A crisis in credit markets deepened on Sunday as a cluster of funds that own mortgage bonds sought to sell billions in assets to meet investor redemptions, sparking pleas for government intervention.
The sales included at least $1.25 billion of securities being listed by the AlphaCentric Income Opportunities Fund on Sunday, according to people with knowledge of the sales. It sought buyers for a swath of bonds backed primarily by private-label mortgages as it sought to raise cash, said the people, who asked not to be identified discussing the private offerings. The fund plunged 17% on Friday, bringing its total decline for the week to 31%.
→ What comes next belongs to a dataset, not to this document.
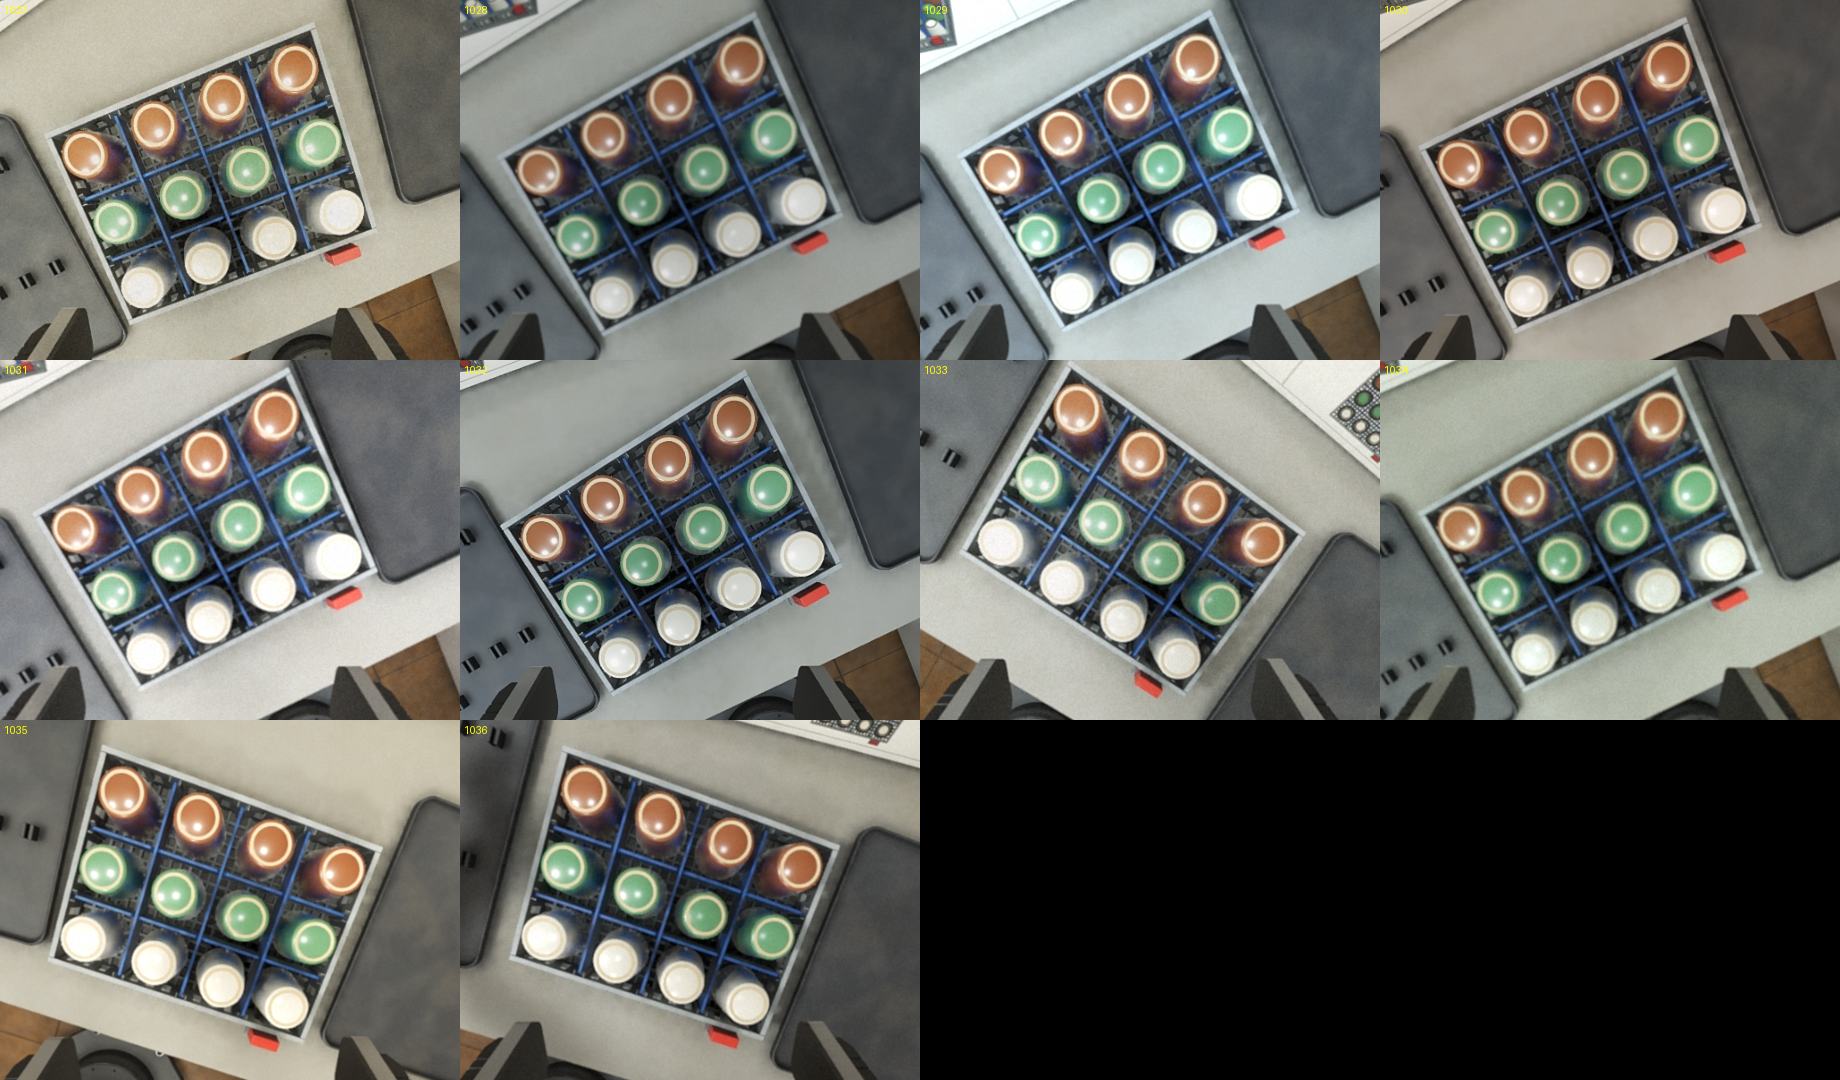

“The coronavirus has resulted in severe market dislocations and liquidity issues for most segments of the bond market,” AlphaCentric’s Jerry Szilagyi said in an emailed statement on Sunday. “The Fund is not immune to these dislocations” and “like many other funds, is moving expeditiously to address the unprecedented market conditions.”
The best way to obtain favorable prices is to offer a wider range of securities for bid, Szilagyi said. He declined to discuss the amount of securities the fund put up for sale.
Funds that buy up bonds of all kinds -- from debt of America’s largest corporations to securities backed by mortgages -- have struggled with record investor withdrawals amid choppy trading conditions in fixed-income markets. The rush to unload mortgage-backed securities signals that a credit meltdown that began with corporate bonds is spreading to other corners of the market.
Real estate billionaire Tom Barrack said on Sunday that the U.S. commercial-mortgage market is on the brink of collapse and predicted a “domino effect” of catastrophic economic consequences if banks and the government don’t take prompt action. The chief executive officer of Colony Capital Inc. warned in a white paper of a chain reaction of margin calls, mass foreclosures, evictions and, potentially, bank failures due to the pandemic.
Amid the selling, the Structured Finance Association, an industry group for the asset-backed securities market, asked government leaders on Sunday to step in and help boost liquidity in the market.
In a letter to U.S. Treasury Secretary Steven Mnuchin and Federal Reserve Chairman Jerome Powell, the industry group said that “the future path of the pandemic has significantly disrupted the normal functioning of credit markets.”
The group asked them to “immediately enact a new version of the Term Asset-Backed Securities Loan Facility,” a financial crisis-era program that helped support the issuance of securities backed by consumer and small-business loans. Such a measure, the group said, would help enhance the liquidity and functioning of crucial credit markets.
“We can most likely expect a continuation of price volatility across the bond market spectrum until the panic selling and market uncertainty subsides or government agencies intervene to support the broader fixed-income market,” Szilagyi said in the AlphaCentric statement.